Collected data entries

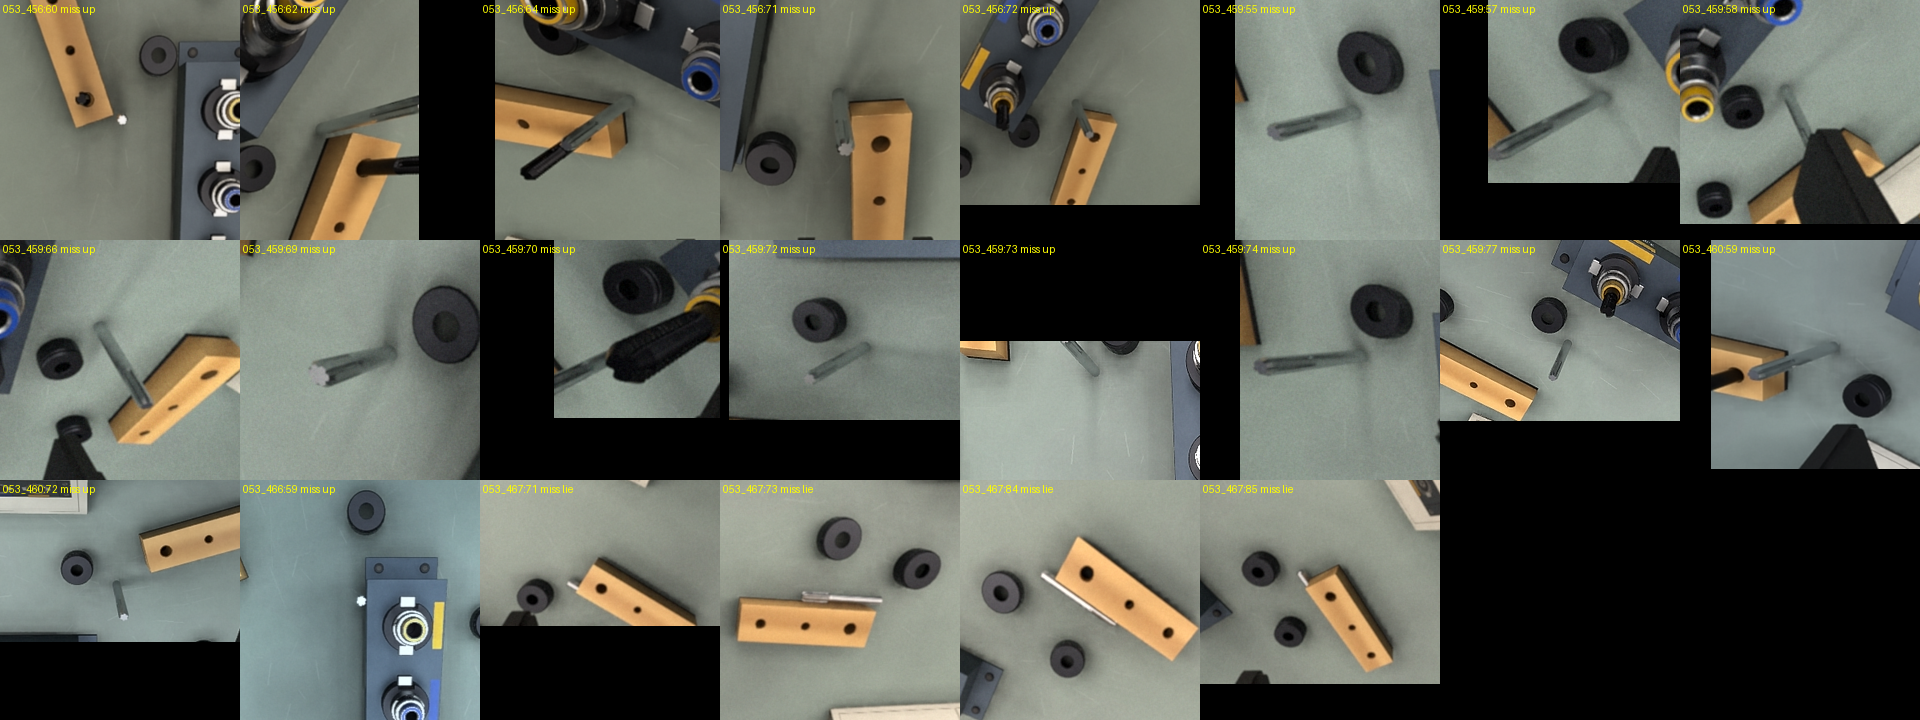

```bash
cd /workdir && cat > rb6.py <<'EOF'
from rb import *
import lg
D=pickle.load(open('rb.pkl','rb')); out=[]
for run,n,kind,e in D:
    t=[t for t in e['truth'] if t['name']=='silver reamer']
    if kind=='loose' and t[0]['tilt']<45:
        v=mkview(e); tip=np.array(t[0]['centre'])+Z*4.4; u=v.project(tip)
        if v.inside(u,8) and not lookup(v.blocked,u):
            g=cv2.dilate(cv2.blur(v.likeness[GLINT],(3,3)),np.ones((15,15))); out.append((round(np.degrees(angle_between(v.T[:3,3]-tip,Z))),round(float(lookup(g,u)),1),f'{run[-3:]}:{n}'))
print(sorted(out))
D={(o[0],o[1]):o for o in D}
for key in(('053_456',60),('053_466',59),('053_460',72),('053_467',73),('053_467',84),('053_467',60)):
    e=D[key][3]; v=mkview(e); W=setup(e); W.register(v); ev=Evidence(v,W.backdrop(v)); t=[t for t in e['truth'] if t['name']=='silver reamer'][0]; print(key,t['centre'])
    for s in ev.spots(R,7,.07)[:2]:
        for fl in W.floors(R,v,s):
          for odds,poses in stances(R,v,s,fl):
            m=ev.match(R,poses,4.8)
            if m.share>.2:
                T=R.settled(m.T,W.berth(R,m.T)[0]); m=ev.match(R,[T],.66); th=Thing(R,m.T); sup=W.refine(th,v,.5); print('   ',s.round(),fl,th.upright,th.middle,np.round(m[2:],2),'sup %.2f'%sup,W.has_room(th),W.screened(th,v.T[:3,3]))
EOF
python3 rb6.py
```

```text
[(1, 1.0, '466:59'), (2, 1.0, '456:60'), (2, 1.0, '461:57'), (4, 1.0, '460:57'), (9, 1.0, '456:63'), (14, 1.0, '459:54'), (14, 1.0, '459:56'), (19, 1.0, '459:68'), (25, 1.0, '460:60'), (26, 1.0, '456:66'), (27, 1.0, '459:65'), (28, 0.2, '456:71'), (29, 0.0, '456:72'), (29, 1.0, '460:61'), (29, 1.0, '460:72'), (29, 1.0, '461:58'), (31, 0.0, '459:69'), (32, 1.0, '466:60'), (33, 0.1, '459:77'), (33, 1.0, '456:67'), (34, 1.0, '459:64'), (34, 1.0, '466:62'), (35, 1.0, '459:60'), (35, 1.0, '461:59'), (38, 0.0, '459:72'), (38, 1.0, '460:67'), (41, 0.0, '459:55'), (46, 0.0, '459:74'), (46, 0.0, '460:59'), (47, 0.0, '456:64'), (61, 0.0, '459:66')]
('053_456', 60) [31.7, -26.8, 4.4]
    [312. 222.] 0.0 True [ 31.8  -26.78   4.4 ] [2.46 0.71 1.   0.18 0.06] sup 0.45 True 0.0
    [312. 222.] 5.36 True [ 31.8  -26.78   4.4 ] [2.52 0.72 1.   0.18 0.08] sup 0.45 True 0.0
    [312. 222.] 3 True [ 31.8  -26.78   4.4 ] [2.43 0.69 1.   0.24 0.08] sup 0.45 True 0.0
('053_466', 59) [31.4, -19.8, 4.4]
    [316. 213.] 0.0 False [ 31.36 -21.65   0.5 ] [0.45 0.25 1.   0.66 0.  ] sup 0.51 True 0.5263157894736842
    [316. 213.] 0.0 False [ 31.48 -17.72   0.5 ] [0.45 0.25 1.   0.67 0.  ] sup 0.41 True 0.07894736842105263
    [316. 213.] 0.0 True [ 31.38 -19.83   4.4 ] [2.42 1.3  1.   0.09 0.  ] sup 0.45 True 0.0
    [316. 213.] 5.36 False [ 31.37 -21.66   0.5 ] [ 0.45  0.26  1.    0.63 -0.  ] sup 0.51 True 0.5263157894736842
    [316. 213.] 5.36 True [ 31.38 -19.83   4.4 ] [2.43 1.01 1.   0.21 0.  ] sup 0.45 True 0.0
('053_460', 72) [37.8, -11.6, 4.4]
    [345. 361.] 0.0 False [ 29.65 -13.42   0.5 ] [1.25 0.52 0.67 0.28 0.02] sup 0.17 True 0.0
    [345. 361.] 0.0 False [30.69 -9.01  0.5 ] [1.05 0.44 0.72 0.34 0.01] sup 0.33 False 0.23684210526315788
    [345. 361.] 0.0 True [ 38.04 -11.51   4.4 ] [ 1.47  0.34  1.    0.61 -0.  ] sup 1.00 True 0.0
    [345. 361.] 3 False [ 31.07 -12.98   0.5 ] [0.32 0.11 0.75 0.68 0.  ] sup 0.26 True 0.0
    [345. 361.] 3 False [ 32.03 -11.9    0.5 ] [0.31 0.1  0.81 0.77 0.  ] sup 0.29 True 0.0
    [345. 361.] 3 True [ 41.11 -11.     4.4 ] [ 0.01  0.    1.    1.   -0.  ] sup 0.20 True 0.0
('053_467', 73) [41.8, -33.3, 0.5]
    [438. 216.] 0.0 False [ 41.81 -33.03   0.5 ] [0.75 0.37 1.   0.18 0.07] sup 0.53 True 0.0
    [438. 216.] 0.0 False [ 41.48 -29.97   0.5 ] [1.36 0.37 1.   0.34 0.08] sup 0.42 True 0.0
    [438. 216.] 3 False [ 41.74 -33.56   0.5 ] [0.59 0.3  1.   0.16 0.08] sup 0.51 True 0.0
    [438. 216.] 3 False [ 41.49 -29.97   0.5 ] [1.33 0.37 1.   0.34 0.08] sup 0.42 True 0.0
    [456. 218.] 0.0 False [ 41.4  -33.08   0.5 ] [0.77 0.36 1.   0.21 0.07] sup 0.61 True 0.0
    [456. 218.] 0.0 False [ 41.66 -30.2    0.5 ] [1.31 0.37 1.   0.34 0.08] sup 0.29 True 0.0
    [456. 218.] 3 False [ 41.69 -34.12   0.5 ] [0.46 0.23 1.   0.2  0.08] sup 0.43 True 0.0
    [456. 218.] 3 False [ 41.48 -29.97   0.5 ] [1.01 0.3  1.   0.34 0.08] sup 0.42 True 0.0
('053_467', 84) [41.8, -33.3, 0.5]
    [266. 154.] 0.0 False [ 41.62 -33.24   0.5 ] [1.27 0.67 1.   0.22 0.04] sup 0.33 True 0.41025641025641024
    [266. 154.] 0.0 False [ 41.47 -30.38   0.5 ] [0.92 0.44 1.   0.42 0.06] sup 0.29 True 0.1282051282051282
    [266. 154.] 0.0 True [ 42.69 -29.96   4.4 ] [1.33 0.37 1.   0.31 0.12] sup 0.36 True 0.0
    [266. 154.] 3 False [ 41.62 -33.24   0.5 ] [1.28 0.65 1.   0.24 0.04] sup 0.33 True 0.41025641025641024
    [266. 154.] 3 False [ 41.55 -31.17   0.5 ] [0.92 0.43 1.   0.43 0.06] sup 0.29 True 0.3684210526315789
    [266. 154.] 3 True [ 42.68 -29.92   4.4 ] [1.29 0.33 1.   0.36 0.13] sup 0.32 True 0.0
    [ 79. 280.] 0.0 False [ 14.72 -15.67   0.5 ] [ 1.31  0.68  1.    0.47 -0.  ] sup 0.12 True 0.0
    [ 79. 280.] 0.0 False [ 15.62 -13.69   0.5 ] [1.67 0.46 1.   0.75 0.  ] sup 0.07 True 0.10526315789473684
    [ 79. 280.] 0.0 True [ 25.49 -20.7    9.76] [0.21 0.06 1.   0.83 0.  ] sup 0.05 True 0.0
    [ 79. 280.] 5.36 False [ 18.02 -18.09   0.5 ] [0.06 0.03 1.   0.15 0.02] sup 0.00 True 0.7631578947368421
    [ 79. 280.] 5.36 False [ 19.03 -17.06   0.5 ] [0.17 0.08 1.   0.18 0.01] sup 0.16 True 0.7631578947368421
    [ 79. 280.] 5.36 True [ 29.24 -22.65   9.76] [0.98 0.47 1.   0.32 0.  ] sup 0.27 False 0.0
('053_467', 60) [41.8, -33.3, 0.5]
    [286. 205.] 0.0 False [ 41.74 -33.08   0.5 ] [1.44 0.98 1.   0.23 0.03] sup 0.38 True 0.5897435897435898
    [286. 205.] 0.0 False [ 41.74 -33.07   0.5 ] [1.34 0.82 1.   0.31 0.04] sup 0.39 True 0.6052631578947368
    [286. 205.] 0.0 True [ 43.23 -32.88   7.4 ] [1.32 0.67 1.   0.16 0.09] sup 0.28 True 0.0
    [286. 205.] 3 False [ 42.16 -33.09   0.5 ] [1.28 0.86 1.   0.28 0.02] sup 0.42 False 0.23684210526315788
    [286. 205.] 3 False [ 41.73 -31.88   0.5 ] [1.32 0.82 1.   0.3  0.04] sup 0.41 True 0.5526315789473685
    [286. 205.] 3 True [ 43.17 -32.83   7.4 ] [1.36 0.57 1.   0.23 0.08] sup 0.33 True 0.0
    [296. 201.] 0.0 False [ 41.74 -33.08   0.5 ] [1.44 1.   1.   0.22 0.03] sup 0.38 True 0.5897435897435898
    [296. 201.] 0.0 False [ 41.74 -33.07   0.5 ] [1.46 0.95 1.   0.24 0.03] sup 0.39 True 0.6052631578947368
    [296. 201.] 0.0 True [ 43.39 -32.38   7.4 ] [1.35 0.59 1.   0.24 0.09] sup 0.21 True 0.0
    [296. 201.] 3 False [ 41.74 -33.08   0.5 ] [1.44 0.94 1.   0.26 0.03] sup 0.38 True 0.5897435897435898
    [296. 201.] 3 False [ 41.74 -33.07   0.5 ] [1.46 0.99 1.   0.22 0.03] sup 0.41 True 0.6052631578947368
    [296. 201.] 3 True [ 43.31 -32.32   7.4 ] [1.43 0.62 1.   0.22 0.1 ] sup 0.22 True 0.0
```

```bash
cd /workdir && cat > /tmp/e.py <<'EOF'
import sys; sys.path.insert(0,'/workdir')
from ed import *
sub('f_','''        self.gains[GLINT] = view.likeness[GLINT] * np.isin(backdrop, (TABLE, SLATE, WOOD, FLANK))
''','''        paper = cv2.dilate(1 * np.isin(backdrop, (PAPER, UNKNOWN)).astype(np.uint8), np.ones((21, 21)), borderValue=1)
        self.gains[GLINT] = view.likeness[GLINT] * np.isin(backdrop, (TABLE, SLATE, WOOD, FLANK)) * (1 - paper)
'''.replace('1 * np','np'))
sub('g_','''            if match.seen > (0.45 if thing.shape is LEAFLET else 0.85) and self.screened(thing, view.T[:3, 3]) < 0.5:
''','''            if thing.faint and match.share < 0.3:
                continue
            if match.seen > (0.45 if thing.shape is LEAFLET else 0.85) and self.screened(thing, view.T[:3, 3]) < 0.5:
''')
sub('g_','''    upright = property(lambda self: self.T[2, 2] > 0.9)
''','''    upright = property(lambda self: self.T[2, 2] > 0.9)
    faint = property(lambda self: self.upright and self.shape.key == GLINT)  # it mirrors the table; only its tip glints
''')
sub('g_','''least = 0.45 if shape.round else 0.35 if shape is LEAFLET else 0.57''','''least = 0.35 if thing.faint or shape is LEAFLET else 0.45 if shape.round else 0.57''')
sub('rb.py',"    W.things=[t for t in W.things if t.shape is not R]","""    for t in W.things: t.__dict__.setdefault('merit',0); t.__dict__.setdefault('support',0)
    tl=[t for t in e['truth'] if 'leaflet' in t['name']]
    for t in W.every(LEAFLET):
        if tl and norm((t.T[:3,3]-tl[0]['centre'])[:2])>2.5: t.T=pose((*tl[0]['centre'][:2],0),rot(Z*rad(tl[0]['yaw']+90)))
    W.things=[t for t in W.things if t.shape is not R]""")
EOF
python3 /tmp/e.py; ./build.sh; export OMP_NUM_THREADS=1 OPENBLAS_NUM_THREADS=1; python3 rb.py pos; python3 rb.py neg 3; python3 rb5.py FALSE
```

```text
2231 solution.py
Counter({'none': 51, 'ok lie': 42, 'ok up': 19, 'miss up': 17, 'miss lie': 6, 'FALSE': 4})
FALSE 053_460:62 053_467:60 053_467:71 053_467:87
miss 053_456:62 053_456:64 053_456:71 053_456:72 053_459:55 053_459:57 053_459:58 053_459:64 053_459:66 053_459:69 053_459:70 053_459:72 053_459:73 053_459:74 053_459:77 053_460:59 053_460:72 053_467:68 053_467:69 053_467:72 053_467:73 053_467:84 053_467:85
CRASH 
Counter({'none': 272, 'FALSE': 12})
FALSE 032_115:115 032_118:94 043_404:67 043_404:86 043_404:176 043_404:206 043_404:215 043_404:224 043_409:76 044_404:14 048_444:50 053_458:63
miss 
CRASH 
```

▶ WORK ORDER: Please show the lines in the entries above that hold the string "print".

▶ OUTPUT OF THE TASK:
print(sorted(out))
    e=D[key][3]; v=mkview(e); W=setup(e); W.register(v); ev=Evidence(v,W.backdrop(v)); t=[t for t in e['truth'] if t['name']=='silver reamer'][0]; print(key,t['centre'])
                T=R.settled(m.T,W.berth(R,m.T)[0]); m=ev.match(R,[T],.66); th=Thing(R,m.T); sup=W.refine(th,v,.5); print('   ',s.round(),fl,th.upright,th.middle,np.round(m[2:],2),'sup %.2f'%sup,W.has_room(th),W.screened(th,v.T[:3,3]))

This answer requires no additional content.